Tech interview. Just hearing these two words is enough to send a shiver down most people's spine. The thought of having to come up with the solution to a complex problem in under an hour, all while being evaluated by a complete stranger, is terrifying.

For software engineers, the frightening nature of tech interviews is largely mitigated by the hundreds of books and guides that give insight and tips on how best to prepare for an interview. However, there are not nearly as many guides on preparing for machine learning interviews, and the ones that are out there tend to focus too much on theory or minute details.

With this blog post, I'll be shedding some light on how to really prepare for machine learning interviews. Much of this advice comes from personal experience, as well as insight from machine learning engineers at tech corporations like Google and Microsoft. Therefore, this post is intended for prospective machine learning engineers, rather than researchers or data scientists.

Less theory, more concepts

A common theme I see in most ML interview advice guides is the heavy focus on linear algebra and theorems.

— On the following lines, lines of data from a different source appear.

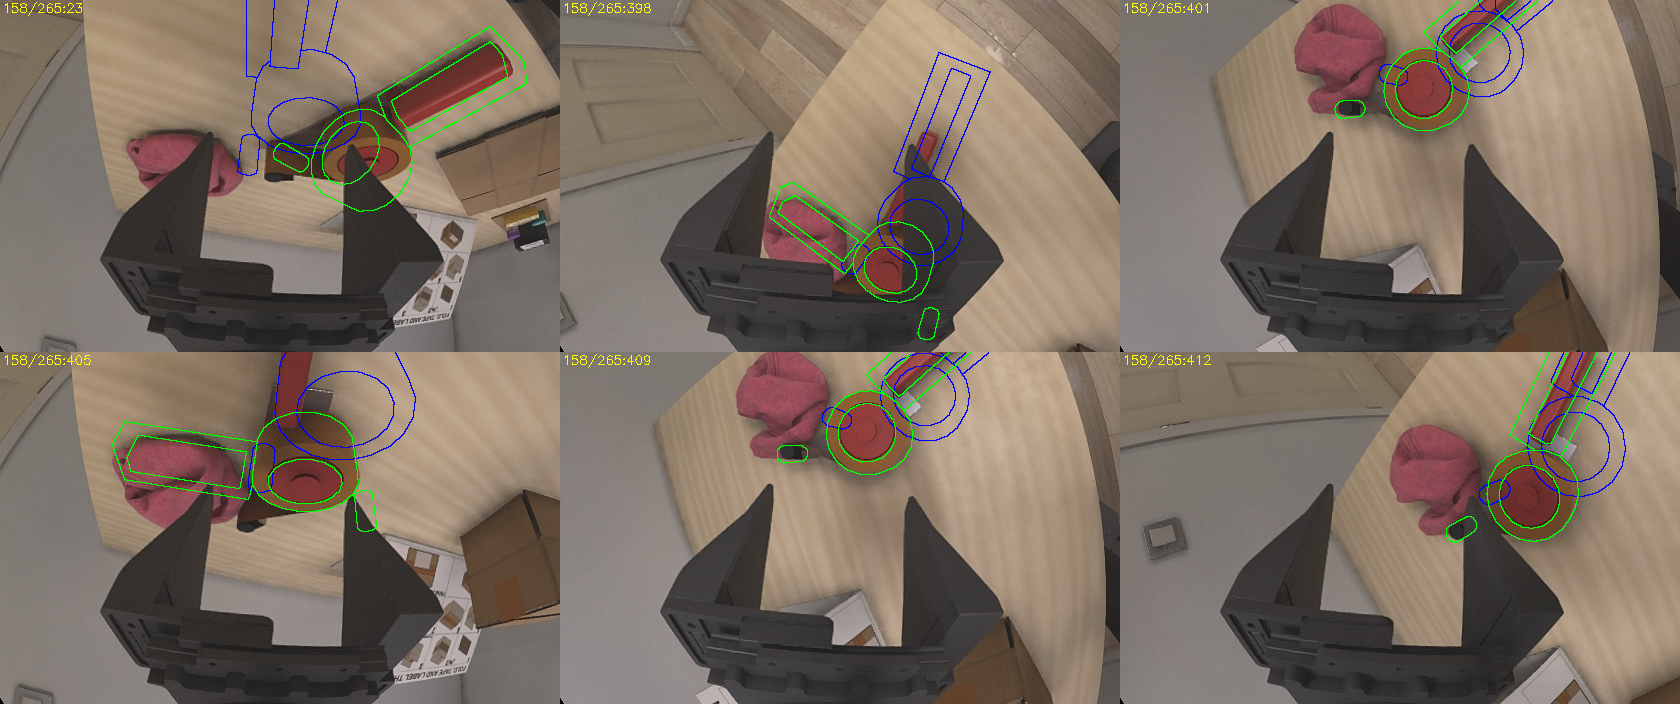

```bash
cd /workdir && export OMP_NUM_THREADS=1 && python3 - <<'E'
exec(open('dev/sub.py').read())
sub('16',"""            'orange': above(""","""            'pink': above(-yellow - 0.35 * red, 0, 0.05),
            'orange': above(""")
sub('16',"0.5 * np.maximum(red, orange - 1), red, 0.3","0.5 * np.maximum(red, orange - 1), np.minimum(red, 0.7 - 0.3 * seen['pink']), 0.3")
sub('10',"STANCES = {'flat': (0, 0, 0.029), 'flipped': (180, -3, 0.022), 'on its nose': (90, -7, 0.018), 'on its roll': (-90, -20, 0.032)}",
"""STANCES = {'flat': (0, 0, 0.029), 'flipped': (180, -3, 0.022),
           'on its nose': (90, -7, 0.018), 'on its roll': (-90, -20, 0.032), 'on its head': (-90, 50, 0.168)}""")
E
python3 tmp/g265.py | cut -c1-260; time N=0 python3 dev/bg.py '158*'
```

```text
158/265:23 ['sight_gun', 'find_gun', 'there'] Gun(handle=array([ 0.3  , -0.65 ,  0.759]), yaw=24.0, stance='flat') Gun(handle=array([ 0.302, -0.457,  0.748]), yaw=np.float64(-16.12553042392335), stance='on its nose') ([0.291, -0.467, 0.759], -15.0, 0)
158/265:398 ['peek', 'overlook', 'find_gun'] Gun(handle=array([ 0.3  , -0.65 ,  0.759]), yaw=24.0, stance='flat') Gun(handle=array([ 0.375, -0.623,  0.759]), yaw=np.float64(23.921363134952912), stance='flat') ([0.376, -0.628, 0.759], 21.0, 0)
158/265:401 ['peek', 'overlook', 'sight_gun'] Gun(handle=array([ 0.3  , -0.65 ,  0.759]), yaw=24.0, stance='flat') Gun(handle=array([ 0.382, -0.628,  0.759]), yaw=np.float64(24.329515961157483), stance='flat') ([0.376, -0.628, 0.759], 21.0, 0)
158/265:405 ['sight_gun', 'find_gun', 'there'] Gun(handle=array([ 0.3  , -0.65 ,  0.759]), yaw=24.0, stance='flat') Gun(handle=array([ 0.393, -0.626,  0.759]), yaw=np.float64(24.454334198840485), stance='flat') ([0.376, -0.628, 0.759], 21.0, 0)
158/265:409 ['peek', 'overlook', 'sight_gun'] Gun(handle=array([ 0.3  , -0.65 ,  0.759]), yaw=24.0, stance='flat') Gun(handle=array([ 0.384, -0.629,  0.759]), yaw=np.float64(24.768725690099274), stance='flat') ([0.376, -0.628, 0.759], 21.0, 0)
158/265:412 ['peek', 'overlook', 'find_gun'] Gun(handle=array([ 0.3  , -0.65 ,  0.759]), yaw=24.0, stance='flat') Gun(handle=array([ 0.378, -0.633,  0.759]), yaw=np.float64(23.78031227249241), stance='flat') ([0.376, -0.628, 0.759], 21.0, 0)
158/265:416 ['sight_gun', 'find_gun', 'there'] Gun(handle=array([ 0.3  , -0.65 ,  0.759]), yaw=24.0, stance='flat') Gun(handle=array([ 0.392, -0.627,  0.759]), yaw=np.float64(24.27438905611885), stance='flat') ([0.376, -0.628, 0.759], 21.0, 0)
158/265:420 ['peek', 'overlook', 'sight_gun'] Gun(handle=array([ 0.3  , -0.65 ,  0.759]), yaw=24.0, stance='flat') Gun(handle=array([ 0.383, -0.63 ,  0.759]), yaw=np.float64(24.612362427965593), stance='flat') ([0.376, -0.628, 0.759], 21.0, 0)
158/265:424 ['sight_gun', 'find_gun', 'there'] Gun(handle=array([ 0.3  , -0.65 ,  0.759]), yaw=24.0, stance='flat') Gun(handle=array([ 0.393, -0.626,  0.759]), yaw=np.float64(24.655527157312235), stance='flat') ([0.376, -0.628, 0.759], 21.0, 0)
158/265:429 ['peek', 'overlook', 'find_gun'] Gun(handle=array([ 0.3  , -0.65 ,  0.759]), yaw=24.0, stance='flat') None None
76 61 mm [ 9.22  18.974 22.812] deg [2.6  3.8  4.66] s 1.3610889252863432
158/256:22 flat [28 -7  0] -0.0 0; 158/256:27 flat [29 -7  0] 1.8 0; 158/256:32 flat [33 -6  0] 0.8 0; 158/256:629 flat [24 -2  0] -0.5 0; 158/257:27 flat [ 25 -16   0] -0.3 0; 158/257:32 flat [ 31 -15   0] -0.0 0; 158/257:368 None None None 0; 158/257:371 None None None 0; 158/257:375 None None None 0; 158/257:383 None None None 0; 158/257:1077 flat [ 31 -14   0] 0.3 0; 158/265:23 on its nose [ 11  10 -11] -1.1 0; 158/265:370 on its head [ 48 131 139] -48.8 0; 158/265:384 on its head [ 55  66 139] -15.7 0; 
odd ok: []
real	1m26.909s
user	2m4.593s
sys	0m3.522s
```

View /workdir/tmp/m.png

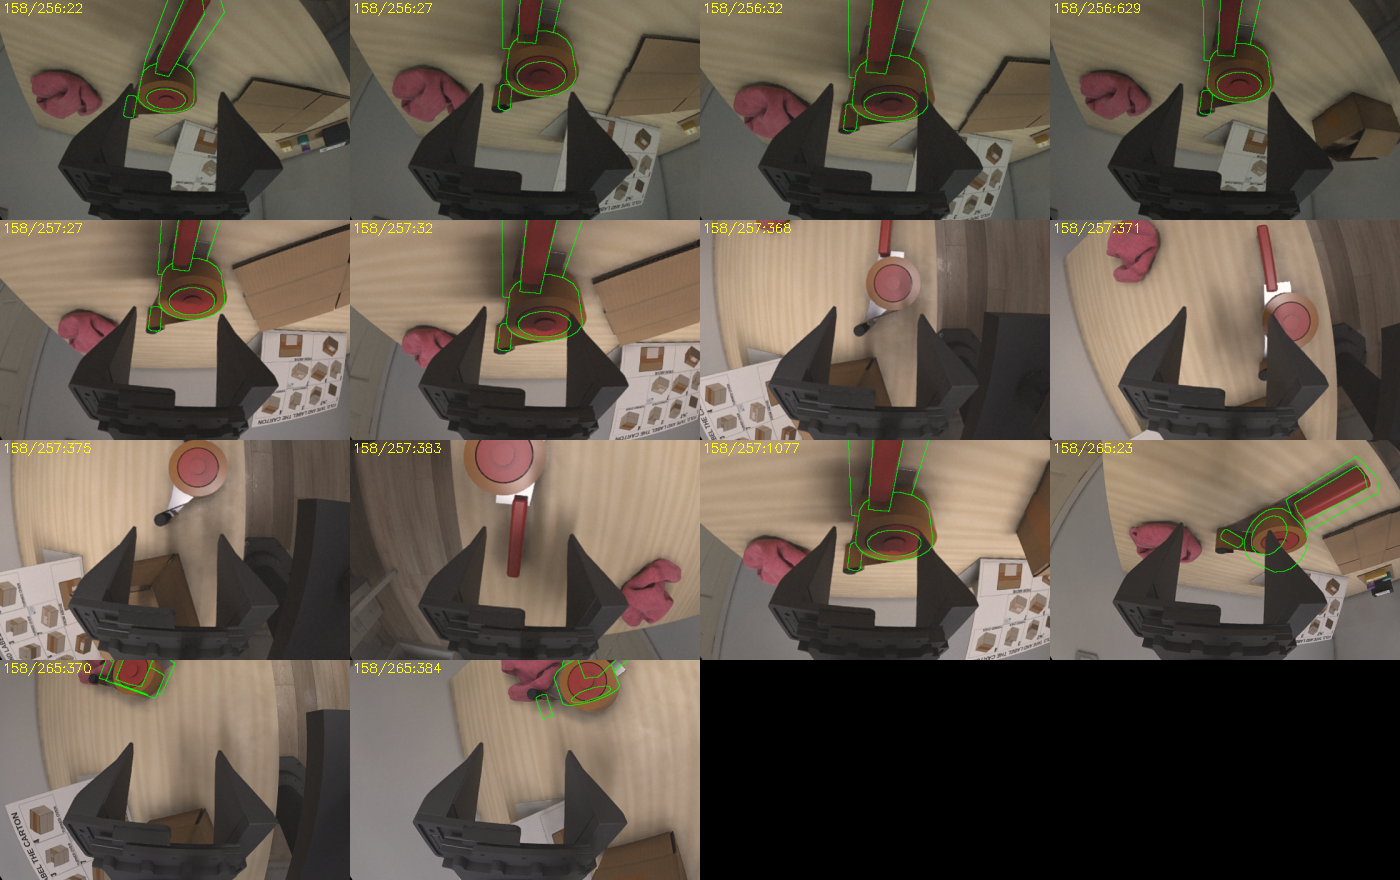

After reading these guides, you'll probably be preparing for an ML engineering interview the same way a Master's student prepares for a theoretical ML final.

While the theoretical content may be important for research and academia, it is pretty useless when preparing for an industry ML engineering interview. Not only does theoretical ML rarely come up in an engineering job, the engineer interviewing you will likely have forgotten all the theoretical stuff they learned in college. Sure, they'll know basics like matrix multiplication and dot product, but advanced topics like quadratic programming and Hessian matrices?

Most ML engineers don't even remember what a Hessian matrix is, let alone how to derive one.

Instead of theoretical topics and formulas, what you really should focus on are the main concepts in machine learning. An ML engineer's job is largely centered around building models for specific tasks using frameworks like TensorFlow. They don't need to know the calculus behind backpropagation and gradient descent; they can just call an API function. Instead, they need to know things like which models to use for certain tasks, how they might improve training speed or model accuracy, and above all else, how to code machine learning models.

In an interview, you'll be asked to code simple machine learning models for tasks like classification or regression. You'll also be asked to identify problems with certain machine learning approaches, and how you would fix them. All these interview topics are conceptual rather than theoretical because an ML engineer's job is based on concepts, not theory.

Know the domain

Along with focusing on general machine learning concepts, you'll want to really prepare for questions specific to the job's domain. For example, if you're interviewing to be a self-driving car engineer, you'll definitely need to prepare for questions on image recognition and convolutional neural networks. On the other hand, if you're interviewing for a text analysis position, you'll want to know concepts related to natural language processing.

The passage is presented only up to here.